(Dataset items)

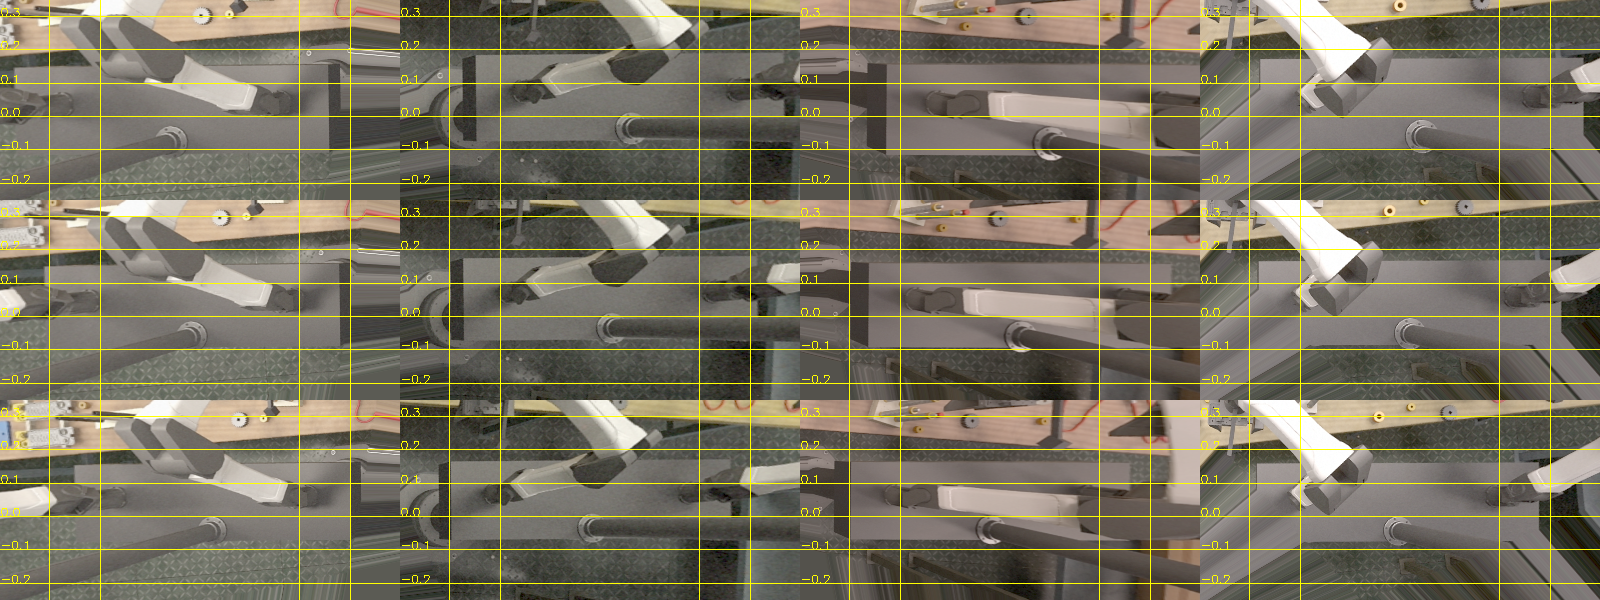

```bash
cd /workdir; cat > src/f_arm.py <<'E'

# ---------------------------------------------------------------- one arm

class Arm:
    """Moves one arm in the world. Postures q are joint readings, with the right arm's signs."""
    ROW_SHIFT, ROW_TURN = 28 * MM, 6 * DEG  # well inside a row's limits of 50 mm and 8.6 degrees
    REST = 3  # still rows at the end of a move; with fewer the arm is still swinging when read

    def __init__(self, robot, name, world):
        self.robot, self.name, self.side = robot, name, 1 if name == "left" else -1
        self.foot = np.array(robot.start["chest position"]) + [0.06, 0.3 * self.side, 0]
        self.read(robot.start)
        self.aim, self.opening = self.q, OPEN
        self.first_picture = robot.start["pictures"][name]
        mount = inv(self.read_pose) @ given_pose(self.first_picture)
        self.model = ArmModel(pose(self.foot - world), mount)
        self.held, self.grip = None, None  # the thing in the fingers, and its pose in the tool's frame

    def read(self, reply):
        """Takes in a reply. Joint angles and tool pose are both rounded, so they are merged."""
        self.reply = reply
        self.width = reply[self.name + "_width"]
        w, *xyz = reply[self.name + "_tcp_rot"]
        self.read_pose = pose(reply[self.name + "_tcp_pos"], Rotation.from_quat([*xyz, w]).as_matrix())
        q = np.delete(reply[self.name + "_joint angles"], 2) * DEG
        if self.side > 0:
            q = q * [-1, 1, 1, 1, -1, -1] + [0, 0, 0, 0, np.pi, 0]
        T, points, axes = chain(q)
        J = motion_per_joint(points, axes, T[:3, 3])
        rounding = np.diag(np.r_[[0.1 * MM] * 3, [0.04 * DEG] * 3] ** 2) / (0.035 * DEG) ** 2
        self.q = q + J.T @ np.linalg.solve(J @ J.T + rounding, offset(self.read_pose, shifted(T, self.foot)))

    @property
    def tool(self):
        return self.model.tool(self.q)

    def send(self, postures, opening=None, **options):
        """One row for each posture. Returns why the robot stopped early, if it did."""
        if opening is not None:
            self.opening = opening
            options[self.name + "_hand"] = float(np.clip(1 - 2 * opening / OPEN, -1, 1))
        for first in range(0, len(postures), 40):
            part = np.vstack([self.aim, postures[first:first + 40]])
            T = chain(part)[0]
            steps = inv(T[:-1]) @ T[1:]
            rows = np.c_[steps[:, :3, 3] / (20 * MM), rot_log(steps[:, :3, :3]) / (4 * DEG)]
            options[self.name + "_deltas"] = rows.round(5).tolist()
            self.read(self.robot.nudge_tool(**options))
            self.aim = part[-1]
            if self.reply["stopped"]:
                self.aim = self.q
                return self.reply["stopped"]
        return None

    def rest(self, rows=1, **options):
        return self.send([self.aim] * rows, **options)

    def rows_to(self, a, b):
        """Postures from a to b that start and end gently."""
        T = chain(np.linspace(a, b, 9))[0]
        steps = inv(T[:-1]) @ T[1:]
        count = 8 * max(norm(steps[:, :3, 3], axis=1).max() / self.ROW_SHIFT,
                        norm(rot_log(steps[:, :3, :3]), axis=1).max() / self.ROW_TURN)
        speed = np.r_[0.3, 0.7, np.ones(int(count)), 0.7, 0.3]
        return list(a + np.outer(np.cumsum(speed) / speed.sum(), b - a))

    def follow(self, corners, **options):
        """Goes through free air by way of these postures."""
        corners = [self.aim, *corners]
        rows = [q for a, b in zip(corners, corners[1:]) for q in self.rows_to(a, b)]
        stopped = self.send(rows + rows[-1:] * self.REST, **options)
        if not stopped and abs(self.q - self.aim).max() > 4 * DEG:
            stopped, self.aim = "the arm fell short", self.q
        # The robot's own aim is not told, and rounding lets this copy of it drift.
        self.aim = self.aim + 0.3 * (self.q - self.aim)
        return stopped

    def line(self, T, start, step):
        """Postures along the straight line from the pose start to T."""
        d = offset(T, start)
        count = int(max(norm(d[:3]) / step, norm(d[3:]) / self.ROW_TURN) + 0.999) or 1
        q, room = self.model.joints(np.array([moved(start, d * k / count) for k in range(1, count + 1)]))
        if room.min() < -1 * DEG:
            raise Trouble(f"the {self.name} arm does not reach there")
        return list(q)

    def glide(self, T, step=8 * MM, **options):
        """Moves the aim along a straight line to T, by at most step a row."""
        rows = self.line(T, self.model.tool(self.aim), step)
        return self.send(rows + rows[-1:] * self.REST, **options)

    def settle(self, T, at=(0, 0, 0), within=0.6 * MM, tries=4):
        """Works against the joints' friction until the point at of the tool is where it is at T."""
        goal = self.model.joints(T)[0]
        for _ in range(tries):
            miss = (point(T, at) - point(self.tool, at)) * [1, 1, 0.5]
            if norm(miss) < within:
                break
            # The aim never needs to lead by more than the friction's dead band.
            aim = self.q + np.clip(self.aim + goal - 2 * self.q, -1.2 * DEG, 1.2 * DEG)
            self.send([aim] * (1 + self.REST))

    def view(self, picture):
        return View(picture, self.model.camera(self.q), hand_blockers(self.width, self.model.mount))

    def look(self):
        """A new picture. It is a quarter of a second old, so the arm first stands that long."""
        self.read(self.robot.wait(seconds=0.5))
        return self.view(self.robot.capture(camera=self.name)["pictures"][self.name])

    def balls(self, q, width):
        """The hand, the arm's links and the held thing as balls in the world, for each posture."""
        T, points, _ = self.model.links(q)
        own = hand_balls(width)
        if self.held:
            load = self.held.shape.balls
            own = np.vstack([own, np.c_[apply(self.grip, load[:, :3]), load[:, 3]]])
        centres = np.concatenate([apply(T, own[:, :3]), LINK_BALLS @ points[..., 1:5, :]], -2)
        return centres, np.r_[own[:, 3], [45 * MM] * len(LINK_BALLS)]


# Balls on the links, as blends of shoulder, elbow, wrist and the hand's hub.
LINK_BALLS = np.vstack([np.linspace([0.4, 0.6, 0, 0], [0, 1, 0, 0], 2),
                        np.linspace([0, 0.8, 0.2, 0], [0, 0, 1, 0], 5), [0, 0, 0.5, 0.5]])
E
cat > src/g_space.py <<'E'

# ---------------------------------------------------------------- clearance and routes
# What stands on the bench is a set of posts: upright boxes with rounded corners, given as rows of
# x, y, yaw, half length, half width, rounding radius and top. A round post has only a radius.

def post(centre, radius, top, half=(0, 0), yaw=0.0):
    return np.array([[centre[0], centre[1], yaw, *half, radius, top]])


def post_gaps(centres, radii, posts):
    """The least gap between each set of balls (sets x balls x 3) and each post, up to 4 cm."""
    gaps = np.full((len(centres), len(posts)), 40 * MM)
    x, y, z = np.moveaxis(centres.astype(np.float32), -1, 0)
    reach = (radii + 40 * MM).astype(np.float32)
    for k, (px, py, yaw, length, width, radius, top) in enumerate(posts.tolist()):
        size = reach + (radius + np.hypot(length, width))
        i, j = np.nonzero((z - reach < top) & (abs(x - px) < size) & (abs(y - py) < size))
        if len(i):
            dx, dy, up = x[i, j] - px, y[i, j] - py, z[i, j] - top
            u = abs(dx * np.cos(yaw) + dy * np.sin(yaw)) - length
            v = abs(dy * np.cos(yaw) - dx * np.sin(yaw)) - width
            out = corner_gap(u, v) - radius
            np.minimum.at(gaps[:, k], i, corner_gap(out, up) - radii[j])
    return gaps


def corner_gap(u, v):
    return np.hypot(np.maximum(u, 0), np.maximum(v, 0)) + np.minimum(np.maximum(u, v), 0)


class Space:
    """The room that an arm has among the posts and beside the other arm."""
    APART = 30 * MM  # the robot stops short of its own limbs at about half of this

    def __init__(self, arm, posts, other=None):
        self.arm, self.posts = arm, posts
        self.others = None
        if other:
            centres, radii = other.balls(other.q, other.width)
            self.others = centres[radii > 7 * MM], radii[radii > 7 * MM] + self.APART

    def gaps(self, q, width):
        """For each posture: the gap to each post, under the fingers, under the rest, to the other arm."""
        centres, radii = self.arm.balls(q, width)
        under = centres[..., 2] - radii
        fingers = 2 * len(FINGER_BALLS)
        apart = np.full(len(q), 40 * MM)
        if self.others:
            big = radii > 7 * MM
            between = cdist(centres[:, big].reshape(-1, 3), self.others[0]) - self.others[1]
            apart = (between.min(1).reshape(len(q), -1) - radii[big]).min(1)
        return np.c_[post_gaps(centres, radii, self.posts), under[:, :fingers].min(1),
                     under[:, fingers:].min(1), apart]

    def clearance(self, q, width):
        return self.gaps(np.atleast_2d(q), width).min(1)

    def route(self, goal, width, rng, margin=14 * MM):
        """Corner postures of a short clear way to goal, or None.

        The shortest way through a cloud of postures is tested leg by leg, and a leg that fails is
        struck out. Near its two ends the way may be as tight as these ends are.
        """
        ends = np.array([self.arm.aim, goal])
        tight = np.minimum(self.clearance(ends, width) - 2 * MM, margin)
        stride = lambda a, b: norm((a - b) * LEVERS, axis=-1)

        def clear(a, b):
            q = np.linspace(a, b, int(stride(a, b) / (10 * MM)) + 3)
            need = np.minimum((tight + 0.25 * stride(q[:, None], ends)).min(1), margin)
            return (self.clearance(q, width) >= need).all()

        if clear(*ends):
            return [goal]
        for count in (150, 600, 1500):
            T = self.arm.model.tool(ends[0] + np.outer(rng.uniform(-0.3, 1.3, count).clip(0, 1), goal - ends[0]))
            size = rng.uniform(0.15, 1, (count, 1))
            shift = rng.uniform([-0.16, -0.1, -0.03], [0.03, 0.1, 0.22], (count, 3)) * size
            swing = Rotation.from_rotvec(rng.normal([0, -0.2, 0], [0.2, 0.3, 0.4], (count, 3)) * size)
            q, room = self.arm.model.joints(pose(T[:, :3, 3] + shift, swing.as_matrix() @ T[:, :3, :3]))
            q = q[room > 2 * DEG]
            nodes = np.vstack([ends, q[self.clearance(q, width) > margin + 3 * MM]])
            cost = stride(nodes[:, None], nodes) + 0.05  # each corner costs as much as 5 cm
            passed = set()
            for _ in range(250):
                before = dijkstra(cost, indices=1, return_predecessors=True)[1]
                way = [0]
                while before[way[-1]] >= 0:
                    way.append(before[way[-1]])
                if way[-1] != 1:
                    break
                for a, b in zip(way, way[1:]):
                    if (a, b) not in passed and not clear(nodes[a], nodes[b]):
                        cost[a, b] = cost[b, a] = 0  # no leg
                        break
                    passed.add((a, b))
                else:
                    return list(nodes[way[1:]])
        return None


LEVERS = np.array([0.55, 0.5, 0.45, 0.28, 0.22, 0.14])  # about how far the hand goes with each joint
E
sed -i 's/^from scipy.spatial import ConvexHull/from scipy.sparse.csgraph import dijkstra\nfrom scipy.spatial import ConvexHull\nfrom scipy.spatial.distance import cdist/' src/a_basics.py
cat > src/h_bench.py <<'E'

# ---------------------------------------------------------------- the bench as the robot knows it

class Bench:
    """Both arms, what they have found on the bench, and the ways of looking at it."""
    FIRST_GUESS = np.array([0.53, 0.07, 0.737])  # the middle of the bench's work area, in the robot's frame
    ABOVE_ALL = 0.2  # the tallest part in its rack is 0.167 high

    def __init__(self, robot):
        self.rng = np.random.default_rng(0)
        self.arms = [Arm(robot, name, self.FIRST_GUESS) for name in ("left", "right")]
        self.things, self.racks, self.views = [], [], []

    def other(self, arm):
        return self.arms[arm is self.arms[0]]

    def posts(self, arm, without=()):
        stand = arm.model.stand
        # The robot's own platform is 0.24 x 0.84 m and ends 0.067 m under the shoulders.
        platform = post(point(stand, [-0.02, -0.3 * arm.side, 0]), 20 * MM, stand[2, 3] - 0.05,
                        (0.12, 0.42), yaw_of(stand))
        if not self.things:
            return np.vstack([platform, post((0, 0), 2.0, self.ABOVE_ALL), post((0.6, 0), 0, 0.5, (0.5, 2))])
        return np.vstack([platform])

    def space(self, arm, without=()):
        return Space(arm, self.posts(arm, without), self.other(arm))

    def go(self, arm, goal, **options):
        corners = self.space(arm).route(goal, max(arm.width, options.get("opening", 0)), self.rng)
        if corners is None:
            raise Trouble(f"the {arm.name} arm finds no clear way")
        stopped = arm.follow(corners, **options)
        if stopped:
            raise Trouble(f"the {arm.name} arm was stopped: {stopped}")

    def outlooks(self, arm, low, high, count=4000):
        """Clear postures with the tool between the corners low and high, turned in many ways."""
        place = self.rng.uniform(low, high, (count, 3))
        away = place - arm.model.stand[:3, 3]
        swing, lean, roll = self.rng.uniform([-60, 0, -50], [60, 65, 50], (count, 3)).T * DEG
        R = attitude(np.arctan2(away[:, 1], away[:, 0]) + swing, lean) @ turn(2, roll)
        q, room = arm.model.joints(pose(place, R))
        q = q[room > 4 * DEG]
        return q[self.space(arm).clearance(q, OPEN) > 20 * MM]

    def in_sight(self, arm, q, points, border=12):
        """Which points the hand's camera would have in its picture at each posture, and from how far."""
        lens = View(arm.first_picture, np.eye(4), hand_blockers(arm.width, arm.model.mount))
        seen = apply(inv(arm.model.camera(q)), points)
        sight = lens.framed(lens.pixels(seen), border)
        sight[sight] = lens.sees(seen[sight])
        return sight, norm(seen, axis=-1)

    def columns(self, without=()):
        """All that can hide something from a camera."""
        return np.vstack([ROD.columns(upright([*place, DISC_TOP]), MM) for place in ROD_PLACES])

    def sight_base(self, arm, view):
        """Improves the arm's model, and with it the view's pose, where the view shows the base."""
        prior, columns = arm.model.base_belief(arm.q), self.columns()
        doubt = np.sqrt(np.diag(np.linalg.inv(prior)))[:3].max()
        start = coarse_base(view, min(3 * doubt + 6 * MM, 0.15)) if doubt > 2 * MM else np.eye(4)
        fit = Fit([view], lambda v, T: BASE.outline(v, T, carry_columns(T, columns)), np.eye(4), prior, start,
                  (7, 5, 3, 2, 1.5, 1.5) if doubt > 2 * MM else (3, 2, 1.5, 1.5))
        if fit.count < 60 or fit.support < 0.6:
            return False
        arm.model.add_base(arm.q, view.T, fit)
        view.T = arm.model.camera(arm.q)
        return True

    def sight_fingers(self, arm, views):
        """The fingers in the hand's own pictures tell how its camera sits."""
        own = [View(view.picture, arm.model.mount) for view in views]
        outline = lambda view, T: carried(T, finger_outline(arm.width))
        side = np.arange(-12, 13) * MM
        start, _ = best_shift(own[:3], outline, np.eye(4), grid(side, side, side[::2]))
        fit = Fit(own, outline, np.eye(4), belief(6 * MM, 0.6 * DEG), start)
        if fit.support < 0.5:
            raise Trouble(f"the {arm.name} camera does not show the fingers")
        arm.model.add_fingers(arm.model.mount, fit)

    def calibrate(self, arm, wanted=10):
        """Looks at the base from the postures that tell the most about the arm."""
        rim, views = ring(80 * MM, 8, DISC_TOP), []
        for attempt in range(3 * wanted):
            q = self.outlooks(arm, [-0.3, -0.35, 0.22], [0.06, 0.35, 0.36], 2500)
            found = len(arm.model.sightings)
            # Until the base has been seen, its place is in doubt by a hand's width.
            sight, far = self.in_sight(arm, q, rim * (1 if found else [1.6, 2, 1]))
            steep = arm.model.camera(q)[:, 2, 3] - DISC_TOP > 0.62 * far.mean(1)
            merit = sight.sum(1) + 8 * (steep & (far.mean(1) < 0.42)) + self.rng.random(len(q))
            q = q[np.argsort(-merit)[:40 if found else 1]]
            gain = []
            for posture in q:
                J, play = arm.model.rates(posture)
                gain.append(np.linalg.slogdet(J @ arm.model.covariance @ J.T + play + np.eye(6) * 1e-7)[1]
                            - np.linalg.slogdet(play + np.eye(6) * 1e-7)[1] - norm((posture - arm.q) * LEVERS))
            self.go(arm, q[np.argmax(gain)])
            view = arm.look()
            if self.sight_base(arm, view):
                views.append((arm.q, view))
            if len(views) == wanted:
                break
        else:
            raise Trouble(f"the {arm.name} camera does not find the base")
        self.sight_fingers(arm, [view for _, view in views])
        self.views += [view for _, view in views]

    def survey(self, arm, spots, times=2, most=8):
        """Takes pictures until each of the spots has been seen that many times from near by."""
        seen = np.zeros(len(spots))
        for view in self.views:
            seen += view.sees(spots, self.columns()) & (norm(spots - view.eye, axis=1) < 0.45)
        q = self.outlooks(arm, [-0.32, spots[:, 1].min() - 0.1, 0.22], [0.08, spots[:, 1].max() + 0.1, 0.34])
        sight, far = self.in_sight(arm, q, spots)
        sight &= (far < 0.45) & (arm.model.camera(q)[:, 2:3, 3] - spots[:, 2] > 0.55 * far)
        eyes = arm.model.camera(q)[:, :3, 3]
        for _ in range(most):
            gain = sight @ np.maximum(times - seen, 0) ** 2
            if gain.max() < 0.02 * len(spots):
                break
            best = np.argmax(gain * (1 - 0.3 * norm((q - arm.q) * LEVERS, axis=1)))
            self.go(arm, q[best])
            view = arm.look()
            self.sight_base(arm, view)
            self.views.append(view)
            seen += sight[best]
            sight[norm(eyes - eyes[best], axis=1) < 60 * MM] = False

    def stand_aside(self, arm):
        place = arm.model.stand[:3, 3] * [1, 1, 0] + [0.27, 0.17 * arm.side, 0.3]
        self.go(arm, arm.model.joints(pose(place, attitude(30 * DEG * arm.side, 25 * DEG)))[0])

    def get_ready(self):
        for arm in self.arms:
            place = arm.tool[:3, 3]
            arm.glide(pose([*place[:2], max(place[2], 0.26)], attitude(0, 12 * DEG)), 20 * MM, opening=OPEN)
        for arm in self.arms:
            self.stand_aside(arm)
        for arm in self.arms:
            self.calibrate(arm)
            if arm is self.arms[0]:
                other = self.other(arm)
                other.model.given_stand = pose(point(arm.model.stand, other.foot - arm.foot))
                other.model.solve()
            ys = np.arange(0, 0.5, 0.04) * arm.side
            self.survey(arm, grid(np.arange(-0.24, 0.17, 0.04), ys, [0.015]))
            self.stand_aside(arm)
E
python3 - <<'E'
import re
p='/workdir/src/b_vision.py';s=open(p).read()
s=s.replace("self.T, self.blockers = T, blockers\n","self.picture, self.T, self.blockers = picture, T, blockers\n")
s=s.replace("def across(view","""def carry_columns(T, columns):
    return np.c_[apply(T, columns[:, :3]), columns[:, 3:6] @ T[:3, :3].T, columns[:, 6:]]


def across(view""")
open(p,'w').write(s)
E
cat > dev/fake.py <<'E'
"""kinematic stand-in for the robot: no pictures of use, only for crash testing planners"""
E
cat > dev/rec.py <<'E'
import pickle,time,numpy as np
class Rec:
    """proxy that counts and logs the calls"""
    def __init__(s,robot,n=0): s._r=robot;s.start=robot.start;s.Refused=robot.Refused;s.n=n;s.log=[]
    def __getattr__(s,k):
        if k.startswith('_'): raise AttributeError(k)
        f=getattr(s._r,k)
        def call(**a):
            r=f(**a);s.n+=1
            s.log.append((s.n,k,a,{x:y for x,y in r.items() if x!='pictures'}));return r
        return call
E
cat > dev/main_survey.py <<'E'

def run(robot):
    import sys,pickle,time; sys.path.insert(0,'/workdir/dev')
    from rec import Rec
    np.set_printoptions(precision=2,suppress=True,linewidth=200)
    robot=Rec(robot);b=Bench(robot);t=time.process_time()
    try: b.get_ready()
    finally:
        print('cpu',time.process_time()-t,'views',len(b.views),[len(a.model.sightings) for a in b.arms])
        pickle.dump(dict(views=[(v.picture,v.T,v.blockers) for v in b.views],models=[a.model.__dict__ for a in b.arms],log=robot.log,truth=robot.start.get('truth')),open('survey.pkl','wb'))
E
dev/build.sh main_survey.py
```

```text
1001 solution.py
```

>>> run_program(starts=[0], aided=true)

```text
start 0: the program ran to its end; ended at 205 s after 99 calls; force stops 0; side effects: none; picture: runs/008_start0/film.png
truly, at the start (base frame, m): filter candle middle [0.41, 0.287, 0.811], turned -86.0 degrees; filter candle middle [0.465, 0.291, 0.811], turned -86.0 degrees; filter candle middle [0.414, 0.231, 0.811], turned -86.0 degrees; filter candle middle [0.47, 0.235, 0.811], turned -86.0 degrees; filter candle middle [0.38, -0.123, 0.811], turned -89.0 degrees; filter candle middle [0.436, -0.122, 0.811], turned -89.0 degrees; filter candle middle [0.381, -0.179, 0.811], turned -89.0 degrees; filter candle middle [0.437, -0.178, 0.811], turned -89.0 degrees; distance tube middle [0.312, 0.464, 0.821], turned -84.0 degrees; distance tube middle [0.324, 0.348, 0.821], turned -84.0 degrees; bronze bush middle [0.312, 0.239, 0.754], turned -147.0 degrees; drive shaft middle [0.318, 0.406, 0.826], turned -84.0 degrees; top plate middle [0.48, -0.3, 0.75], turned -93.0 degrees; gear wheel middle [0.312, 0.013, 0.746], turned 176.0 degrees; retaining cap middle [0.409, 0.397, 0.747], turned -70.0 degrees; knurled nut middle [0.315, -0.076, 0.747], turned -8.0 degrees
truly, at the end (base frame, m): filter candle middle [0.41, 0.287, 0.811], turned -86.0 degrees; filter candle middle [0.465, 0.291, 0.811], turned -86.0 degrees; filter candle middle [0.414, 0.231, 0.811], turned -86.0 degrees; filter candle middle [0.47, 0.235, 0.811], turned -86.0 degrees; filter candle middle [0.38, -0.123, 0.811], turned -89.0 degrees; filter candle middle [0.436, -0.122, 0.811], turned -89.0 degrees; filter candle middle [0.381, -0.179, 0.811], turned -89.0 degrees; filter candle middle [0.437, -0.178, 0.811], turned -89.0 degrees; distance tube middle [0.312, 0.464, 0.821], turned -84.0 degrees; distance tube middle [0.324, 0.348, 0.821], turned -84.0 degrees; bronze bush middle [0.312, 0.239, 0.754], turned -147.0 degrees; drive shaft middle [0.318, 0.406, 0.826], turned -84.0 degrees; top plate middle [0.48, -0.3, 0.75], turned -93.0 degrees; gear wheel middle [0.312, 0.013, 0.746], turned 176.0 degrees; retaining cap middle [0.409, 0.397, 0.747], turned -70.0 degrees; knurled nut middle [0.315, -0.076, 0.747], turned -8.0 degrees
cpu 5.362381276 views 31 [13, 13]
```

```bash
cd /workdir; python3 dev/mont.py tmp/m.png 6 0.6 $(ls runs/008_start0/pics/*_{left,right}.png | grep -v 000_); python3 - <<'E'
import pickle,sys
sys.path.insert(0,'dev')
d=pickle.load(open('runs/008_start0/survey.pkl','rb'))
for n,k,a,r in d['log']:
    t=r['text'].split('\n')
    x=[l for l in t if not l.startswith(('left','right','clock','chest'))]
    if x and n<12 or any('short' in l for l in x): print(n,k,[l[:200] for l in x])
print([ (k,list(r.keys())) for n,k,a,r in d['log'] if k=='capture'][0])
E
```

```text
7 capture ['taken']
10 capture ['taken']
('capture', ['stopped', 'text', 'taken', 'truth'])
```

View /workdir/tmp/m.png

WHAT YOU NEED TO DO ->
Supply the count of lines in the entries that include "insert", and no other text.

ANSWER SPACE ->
2